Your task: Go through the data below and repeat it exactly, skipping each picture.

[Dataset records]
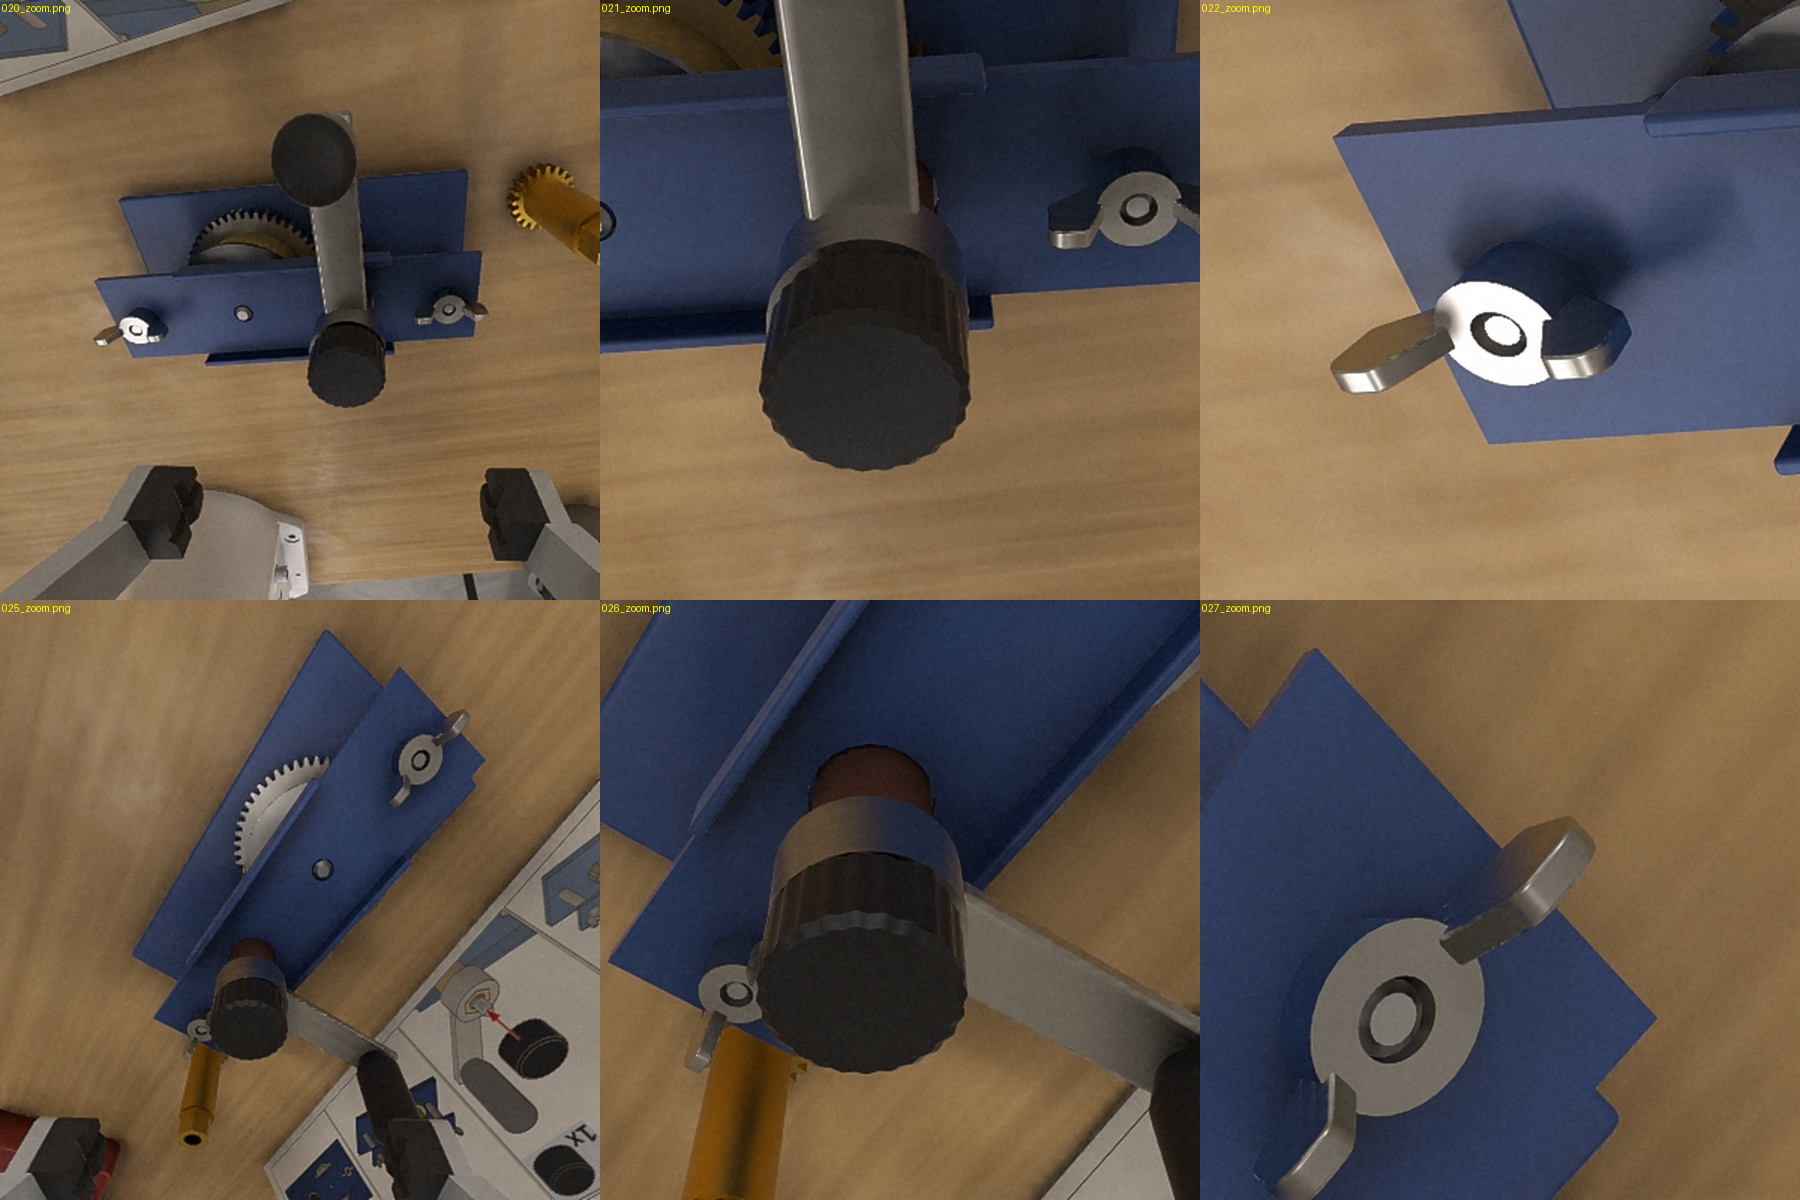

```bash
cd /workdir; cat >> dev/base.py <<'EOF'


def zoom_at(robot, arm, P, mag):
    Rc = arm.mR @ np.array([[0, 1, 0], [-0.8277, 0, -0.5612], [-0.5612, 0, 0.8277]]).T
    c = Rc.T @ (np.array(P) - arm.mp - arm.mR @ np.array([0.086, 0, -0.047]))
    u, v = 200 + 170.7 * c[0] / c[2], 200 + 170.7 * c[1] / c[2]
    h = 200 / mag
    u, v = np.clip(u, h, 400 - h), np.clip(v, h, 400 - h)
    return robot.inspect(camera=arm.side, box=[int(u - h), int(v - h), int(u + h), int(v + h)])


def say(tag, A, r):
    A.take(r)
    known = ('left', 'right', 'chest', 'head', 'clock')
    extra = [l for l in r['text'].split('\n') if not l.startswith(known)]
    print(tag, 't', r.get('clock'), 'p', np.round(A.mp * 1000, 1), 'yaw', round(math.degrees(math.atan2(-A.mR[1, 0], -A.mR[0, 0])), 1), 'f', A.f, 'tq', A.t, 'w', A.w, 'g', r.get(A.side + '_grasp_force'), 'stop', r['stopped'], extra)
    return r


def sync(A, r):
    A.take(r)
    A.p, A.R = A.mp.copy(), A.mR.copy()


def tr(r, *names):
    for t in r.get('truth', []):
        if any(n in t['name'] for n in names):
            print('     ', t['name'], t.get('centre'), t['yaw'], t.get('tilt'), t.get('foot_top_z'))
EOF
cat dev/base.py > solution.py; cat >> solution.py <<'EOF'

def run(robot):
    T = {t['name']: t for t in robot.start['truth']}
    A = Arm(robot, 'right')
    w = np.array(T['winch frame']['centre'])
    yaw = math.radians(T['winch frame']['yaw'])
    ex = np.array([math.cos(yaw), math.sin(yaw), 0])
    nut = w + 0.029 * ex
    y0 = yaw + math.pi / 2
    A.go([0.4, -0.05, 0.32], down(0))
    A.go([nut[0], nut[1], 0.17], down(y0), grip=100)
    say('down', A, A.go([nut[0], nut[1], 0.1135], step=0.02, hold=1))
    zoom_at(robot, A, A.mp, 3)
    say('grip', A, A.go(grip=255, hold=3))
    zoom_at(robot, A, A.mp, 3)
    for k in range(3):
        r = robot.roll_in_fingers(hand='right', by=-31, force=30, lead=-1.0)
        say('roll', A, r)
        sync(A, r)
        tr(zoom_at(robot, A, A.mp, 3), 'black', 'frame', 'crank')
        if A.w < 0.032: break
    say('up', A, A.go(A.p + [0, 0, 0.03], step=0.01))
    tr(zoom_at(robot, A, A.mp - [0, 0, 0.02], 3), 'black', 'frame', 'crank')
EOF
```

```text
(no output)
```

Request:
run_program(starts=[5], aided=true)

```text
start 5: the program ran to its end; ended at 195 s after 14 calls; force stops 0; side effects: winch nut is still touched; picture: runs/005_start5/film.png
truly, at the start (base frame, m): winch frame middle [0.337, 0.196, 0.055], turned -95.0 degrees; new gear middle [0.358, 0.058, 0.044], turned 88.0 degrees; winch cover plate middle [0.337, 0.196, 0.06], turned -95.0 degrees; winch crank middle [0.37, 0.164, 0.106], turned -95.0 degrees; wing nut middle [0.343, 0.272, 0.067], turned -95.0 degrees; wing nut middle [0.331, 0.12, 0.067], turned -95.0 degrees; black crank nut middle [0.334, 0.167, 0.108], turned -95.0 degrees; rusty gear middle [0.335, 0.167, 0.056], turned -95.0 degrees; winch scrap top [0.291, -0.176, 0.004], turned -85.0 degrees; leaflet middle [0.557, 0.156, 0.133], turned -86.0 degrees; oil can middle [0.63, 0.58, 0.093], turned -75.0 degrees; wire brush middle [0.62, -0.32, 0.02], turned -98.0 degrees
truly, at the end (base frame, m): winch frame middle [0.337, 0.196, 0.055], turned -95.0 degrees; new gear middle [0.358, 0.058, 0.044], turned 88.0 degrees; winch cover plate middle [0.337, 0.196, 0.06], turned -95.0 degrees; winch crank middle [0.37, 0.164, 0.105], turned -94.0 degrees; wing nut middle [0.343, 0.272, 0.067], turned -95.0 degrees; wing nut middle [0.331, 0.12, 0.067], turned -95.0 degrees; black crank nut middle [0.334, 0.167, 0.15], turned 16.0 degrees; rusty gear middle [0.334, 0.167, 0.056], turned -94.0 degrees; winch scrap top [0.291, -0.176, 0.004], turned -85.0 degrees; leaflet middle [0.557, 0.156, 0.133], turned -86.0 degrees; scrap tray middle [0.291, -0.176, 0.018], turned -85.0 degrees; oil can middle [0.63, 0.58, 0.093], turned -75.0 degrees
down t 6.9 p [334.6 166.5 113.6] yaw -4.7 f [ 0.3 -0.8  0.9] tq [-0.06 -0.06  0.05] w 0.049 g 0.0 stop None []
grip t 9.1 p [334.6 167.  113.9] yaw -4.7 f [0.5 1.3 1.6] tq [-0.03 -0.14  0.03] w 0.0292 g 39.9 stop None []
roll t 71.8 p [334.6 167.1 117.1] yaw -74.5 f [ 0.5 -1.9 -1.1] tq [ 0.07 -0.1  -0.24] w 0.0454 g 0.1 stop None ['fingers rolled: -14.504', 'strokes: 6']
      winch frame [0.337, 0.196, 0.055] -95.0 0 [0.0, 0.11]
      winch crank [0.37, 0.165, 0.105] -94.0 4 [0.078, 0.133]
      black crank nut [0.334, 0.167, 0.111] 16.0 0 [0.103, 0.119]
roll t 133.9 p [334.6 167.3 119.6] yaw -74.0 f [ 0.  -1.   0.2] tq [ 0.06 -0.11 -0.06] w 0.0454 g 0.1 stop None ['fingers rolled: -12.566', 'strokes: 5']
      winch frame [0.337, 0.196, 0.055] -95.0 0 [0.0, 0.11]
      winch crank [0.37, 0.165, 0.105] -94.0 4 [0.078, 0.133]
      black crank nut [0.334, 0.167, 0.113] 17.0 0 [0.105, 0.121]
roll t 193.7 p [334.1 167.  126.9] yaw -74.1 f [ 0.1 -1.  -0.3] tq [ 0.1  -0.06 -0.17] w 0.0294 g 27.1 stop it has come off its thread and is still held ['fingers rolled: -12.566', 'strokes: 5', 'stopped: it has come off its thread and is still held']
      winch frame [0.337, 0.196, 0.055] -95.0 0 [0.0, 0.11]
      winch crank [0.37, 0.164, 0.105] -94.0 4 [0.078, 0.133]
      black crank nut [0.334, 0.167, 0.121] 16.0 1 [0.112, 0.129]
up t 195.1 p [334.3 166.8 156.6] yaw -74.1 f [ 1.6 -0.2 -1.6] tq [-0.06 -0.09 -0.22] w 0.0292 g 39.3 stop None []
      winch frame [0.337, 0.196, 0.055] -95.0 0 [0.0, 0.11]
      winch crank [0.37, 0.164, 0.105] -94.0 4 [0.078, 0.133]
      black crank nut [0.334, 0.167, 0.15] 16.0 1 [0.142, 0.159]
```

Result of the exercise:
```bash
cd /workdir; cat >> dev/base.py <<'EOF'


def zoom_at(robot, arm, P, mag):
    Rc = arm.mR @ np.array([[0, 1, 0], [-0.8277, 0, -0.5612], [-0.5612, 0, 0.8277]]).T
    c = Rc.T @ (np.array(P) - arm.mp - arm.mR @ np.array([0.086, 0, -0.047]))
    u, v = 200 + 170.7 * c[0] / c[2], 200 + 170.7 * c[1] / c[2]
    h = 200 / mag
    u, v = np.clip(u, h, 400 - h), np.clip(v, h, 400 - h)
    return robot.inspect(camera=arm.side, box=[int(u - h), int(v - h), int(u + h), int(v + h)])


def say(tag, A, r):
    A.take(r)
    known = ('left', 'right', 'chest', 'head', 'clock')
    extra = [l for l in r['text'].split('\n') if not l.startswith(known)]
    print(tag, 't', r.get('clock'), 'p', np.round(A.mp * 1000, 1), 'yaw', round(math.degrees(math.atan2(-A.mR[1, 0], -A.mR[0, 0])), 1), 'f', A.f, 'tq', A.t, 'w', A.w, 'g', r.get(A.side + '_grasp_force'), 'stop', r['stopped'], extra)
    return r


def sync(A, r):
    A.take(r)
    A.p, A.R = A.mp.copy(), A.mR.copy()


def tr(r, *names):
    for t in r.get('truth', []):
        if any(n in t['name'] for n in names):
            print('     ', t['name'], t.get('centre'), t['yaw'], t.get('tilt'), t.get('foot_top_z'))
EOF
cat dev/base.py > solution.py; cat >> solution.py <<'EOF'

def run(robot):
    T = {t['name']: t for t in robot.start['truth']}
    A = Arm(robot, 'right')
    w = np.array(T['winch frame']['centre'])
    yaw = math.radians(T['winch frame']['yaw'])
    ex = np.array([math.cos(yaw), math.sin(yaw), 0])
    nut = w + 0.029 * ex
    y0 = yaw + math.pi / 2
    A.go([0.4, -0.05, 0.32], down(0))
    A.go([nut[0], nut[1], 0.17], down(y0), grip=100)
    say('down', A, A.go([nut[0], nut[1], 0.1135], step=0.02, hold=1))
    zoom_at(robot, A, A.mp, 3)
    say('grip', A, A.go(grip=255, hold=3))
    zoom_at(robot, A, A.mp, 3)
    for k in range(3):
        r = robot.roll_in_fingers(hand='right', by=-31, force=30, lead=-1.0)
        say('roll', A, r)
        sync(A, r)
        tr(zoom_at(robot, A, A.mp, 3), 'black', 'frame', 'crank')
        if A.w < 0.032: break
    say('up', A, A.go(A.p + [0, 0, 0.03], step=0.01))
    tr(zoom_at(robot, A, A.mp - [0, 0, 0.02], 3), 'black', 'frame', 'crank')
EOF
```

```text
(no output)
```

Request:
run_program(starts=[5], aided=true)

```text
start 5: the program ran to its end; ended at 195 s after 14 calls; force stops 0; side effects: winch nut is still touched; picture: runs/005_start5/film.png
truly, at the start (base frame, m): winch frame middle [0.337, 0.196, 0.055], turned -95.0 degrees; new gear middle [0.358, 0.058, 0.044], turned 88.0 degrees; winch cover plate middle [0.337, 0.196, 0.06], turned -95.0 degrees; winch crank middle [0.37, 0.164, 0.106], turned -95.0 degrees; wing nut middle [0.343, 0.272, 0.067], turned -95.0 degrees; wing nut middle [0.331, 0.12, 0.067], turned -95.0 degrees; black crank nut middle [0.334, 0.167, 0.108], turned -95.0 degrees; rusty gear middle [0.335, 0.167, 0.056], turned -95.0 degrees; winch scrap top [0.291, -0.176, 0.004], turned -85.0 degrees; leaflet middle [0.557, 0.156, 0.133], turned -86.0 degrees; oil can middle [0.63, 0.58, 0.093], turned -75.0 degrees; wire brush middle [0.62, -0.32, 0.02], turned -98.0 degrees
truly, at the end (base frame, m): winch frame middle [0.337, 0.196, 0.055], turned -95.0 degrees; new gear middle [0.358, 0.058, 0.044], turned 88.0 degrees; winch cover plate middle [0.337, 0.196, 0.06], turned -95.0 degrees; winch crank middle [0.37, 0.164, 0.105], turned -94.0 degrees; wing nut middle [0.343, 0.272, 0.067], turned -95.0 degrees; wing nut middle [0.331, 0.12, 0.067], turned -95.0 degrees; black crank nut middle [0.334, 0.167, 0.15], turned 16.0 degrees; rusty gear middle [0.334, 0.167, 0.056], turned -94.0 degrees; winch scrap top [0.291, -0.176, 0.004], turned -85.0 degrees; leaflet middle [0.557, 0.156, 0.133], turned -86.0 degrees; scrap tray middle [0.291, -0.176, 0.018], turned -85.0 degrees; oil can middle [0.63, 0.58, 0.093], turned -75.0 degrees
down t 6.9 p [334.6 166.5 113.6] yaw -4.7 f [ 0.3 -0.8  0.9] tq [-0.06 -0.06  0.05] w 0.049 g 0.0 stop None []
grip t 9.1 p [334.6 167.  113.9] yaw -4.7 f [0.5 1.3 1.6] tq [-0.03 -0.14  0.03] w 0.0292 g 39.9 stop None []
roll t 71.8 p [334.6 167.1 117.1] yaw -74.5 f [ 0.5 -1.9 -1.1] tq [ 0.07 -0.1  -0.24] w 0.0454 g 0.1 stop None ['fingers rolled: -14.504', 'strokes: 6']
      winch frame [0.337, 0.196, 0.055] -95.0 0 [0.0, 0.11]
      winch crank [0.37, 0.165, 0.105] -94.0 4 [0.078, 0.133]
      black crank nut [0.334, 0.167, 0.111] 16.0 0 [0.103, 0.119]
roll t 133.9 p [334.6 167.3 119.6] yaw -74.0 f [ 0.  -1.   0.2] tq [ 0.06 -0.11 -0.06] w 0.0454 g 0.1 stop None ['fingers rolled: -12.566', 'strokes: 5']
      winch frame [0.337, 0.196, 0.055] -95.0 0 [0.0, 0.11]
      winch crank [0.37, 0.165, 0.105] -94.0 4 [0.078, 0.133]
      black crank nut [0.334, 0.167, 0.113] 17.0 0 [0.105, 0.121]
roll t 193.7 p [334.1 167.  126.9] yaw -74.1 f [ 0.1 -1.  -0.3] tq [ 0.1  -0.06 -0.17] w 0.0294 g 27.1 stop it has come off its thread and is still held ['fingers rolled: -12.566', 'strokes: 5', 'stopped: it has come off its thread and is still held']
      winch frame [0.337, 0.196, 0.055] -95.0 0 [0.0, 0.11]
      winch crank [0.37, 0.164, 0.105] -94.0 4 [0.078, 0.133]
      black crank nut [0.334, 0.167, 0.121] 16.0 1 [0.112, 0.129]
up t 195.1 p [334.3 166.8 156.6] yaw -74.1 f [ 1.6 -0.2 -1.6] tq [-0.06 -0.09 -0.22] w 0.0292 g 39.3 stop None []
      winch frame [0.337, 0.196, 0.055] -95.0 0 [0.0, 0.11]
      winch crank [0.37, 0.164, 0.105] -94.0 4 [0.078, 0.133]
      black crank nut [0.334, 0.167, 0.15] 16.0 1 [0.142, 0.159]
```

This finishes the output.